What Every Leader should Know about Taxes

Taxation is the process of levying or imposing a tax by a taxing authority that first occurred in Ancient Egypt around 3000-2800 BC. Since then, every adult citizen has been responsible for paying taxes to the state in which they reside. Tax season in Canada is a busy period for everyone as we go through receipts, calculate our work expenses, and review our employment tax slips. When you’re a business leader, the amount of responsibility doubles, as you not only have to file taxes on behalf of the company but also ensure your team members are provided with proper paperwork for personal tax submission. You might not be responsible for the accounting part of this job; however, it is beneficial for every leader to have a basic knowledge of the taxation process, as well as awareness of your rights and responsibilities as a business operator. No matter how big your business is, here are some general tax obligations every Canadian entrepreneur should be knowledgeable about:


Income Tax.


If you are a sole proprietor, meaning the exclusive owner, your business income and personal income are the same, and you must file using the T2125 Statement of Business or Professional Activities form. Your business profit gets added to your personal earnings, such as profits from any other employment, freelance work, or property rental. Your total income from all sources is the final amount you must report , and the tax percentage will be deducted from it. However, when it comes to covering business expenses, make sure to separate the accounts you’re paying with. If you pay for business expenses using your personal account without submitting all the paperwork promptly, be prepared for confusion later when tax season arrives .



GST/HST Tax.


In Canada, based on provincial regulations, most goods and services are subject to GST and HST taxes. If your company’s gross revenue is more than $30,000, you must register for a GST/HST account and charge your customers GST/HST at the time of sale, remitting it to the Canada Revenue Agency afterward. GST/HST is a consumption tax that is collected from customers and reported separately from income tax, which is based on business earnings. You can also claim Input Tax Credit (ITC) to recover the amount of taxes you paid for business expenses. 


Payroll Tax.


As a business owner, you are also responsible for deducting payroll taxes from your employees’ incomes and then remitting those deductions, such as Canadian Pension Plan (CPP) contributions, EI premiums, and income tax deductions, to the CRA, along with your own CPP and Employment Insurance (EI) contributions. Ensuring payroll deductions are calculated properly is undeniably one of the most important responsibilities that must be monitored by a successful leader, as it helps maintain trustworthy relationships among management and team members.

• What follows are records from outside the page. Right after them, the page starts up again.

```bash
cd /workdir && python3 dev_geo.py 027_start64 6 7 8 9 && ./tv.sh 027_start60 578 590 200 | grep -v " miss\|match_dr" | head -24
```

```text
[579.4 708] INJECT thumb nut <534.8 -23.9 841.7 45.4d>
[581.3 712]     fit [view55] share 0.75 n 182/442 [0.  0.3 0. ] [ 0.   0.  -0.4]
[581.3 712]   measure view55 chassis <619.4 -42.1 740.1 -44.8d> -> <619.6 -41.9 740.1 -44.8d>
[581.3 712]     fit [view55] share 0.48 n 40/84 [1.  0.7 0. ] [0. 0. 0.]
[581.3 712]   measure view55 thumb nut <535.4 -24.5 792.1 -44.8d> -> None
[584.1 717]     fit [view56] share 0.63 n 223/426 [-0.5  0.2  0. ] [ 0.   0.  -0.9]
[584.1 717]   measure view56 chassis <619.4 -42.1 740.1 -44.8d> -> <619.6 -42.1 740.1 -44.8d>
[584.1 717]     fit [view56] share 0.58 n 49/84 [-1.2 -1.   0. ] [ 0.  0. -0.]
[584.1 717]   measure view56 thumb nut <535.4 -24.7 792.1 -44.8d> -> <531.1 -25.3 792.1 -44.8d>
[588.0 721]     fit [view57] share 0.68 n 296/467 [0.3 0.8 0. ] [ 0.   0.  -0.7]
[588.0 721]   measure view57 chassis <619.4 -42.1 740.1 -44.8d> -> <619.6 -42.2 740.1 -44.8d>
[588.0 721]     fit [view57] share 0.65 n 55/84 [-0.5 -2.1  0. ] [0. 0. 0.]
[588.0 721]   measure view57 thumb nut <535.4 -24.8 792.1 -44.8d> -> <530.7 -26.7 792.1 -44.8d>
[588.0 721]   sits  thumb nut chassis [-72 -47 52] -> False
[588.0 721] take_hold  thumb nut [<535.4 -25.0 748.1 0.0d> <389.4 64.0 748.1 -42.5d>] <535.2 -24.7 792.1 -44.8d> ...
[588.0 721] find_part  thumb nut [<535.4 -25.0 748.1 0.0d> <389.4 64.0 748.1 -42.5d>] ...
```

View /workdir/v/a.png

Corporate and Provincial Tax.


As a business operator, you are also obligated to pay corporate and provincial taxes. Federal corporate tax must be paid on the profit earned after expenses, and the provincial corporate tax must be paid to the province or territory where your business operates. Small businesses may qualify for a lower rate on both of these taxes on their first $500,000 of income.

Deadlines.


You must be aware of three important tax claims and mark their deadlines in your business calendar: HST/GST filings, payroll remittances, and income tax returns. It is also good practice to remind your team about these deadlines. Make sure to provide your employees with tax forms on time to give them sufficient time for their employment tax claims. The income tax submission deadline in Canada is on April 30th every year, and if it falls on the weekend, the Canada Revenue Agency extends the deadline to the following business day. Late filings and late remittances will cost your company penalties and interest charges. Ensure filing is done on time, even if you are unable to pay on time. In this case , you’re still responsible for interest charges, but you will save money on late submission penalty charges. This is an unnecessary waste of money, so lead your accounting team toward timely filing.

Corrections and Updates.

Mistakes happen, and it is possible to correct them after submission. For instance, if you forgot about a specific deduction or credit, you can still return to your CRA Business account and modify your tax return. When it comes to incorrect payroll remittances, you must submit any underpayments as soon as possible; if you overpaid or paid for the wrong period, contact the Canada Revenue Agency to request a refund or credit.


Remember, the inflow and outflow of money should be monitored year-round, and as a leader, you must ensure that your business keeps records of every transaction, maintains all receipts, and knows about due dates when filing different types of taxes. You can’t claim what you can’t prove with records, so be smart when it comes to paperwork organization. Also, do not miss out on any eligible benefits and tax credits that might support your business, such as the Canada Carbon Rebate for Small Businesses or the Apprenticeship Job Creation Tax Credit. Hiring a knowledgeable accountant is very important; however, understanding these tax basics will benefit your business leadership style.